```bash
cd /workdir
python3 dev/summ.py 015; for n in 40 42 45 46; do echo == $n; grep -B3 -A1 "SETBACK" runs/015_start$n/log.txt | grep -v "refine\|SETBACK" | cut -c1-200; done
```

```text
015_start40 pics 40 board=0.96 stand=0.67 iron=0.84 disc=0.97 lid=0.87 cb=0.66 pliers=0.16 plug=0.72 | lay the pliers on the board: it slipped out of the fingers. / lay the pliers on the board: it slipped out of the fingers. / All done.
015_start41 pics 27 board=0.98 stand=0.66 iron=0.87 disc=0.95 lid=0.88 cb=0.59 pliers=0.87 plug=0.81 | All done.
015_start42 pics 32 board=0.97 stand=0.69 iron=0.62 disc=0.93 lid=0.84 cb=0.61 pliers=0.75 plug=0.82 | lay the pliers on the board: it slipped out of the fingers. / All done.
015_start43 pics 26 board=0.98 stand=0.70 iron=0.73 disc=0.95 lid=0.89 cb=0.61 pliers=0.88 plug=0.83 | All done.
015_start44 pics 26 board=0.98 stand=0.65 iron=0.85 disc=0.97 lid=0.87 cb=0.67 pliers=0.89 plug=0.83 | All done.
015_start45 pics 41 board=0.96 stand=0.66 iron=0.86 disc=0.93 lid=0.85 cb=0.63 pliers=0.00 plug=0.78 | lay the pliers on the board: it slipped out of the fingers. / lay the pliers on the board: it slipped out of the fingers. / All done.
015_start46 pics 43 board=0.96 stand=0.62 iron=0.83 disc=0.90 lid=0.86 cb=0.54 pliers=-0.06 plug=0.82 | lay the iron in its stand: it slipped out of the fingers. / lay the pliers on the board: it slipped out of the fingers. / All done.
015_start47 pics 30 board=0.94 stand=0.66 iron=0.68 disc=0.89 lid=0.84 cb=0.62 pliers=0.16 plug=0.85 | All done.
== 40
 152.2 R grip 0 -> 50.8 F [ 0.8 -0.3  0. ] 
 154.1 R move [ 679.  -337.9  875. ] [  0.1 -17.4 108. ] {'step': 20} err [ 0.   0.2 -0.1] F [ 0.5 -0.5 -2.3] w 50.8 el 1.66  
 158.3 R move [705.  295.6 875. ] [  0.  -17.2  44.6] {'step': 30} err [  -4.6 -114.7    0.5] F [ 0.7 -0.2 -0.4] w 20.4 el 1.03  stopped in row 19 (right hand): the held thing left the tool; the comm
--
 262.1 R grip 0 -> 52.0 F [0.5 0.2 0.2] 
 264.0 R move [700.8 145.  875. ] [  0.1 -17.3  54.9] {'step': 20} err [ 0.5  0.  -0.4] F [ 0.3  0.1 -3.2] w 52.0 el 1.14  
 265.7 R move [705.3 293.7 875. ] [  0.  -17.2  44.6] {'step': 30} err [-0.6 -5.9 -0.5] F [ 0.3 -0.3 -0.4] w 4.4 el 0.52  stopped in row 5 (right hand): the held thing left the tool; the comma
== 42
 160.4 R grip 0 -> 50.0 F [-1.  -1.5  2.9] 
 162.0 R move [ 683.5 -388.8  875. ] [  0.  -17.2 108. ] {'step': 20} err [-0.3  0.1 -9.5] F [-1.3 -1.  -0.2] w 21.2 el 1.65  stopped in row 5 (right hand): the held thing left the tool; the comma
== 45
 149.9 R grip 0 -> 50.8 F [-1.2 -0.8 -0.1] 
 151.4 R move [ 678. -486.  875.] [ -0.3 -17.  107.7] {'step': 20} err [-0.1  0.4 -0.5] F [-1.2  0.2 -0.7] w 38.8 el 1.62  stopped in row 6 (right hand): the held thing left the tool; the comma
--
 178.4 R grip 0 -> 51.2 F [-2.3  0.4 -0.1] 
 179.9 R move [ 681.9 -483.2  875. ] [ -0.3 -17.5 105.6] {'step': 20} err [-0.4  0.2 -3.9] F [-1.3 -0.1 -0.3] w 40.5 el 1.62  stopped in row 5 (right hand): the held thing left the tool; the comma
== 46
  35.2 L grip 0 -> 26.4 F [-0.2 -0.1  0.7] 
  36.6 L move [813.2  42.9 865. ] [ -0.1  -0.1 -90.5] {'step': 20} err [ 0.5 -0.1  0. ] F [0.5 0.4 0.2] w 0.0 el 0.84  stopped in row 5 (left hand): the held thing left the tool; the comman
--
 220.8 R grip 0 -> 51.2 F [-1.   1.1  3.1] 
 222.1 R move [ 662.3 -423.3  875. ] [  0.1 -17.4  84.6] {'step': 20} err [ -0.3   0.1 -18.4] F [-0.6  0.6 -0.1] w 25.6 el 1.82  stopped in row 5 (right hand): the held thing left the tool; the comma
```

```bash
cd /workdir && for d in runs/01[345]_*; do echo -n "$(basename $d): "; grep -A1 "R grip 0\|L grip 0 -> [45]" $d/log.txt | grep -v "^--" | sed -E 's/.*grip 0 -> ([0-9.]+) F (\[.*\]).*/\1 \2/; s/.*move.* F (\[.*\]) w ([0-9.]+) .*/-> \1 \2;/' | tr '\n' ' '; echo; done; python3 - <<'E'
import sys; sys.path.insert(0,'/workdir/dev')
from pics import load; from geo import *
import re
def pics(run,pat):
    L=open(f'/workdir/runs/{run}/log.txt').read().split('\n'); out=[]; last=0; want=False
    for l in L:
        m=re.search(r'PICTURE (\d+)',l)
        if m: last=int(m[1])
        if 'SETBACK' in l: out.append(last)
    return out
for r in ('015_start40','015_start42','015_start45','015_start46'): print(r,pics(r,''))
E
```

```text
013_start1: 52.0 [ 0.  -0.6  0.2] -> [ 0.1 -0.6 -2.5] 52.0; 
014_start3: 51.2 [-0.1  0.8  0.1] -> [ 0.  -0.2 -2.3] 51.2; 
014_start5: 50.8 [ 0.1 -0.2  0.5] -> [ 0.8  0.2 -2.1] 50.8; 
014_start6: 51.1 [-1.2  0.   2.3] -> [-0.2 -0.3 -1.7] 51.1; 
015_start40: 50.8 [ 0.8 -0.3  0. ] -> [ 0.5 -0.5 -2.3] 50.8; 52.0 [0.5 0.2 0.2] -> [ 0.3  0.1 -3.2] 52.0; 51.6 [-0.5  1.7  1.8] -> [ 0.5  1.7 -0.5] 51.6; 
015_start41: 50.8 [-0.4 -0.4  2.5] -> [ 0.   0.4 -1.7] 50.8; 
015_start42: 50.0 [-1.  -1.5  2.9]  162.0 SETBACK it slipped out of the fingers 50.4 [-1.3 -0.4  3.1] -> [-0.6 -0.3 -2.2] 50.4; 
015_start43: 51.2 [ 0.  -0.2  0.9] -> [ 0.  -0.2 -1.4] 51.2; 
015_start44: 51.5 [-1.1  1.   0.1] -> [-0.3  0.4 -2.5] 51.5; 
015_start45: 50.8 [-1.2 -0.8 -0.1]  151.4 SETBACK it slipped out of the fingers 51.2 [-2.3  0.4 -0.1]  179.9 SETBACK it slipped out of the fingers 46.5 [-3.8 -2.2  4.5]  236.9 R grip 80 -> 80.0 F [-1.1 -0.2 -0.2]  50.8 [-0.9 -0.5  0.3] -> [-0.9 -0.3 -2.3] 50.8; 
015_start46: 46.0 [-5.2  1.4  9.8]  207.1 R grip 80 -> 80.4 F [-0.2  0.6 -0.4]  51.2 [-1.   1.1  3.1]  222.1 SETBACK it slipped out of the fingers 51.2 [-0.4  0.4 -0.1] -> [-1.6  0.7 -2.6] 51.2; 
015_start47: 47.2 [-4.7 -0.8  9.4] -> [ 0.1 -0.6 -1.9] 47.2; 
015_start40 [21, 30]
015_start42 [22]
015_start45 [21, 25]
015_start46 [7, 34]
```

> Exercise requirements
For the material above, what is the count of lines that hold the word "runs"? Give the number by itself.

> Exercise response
3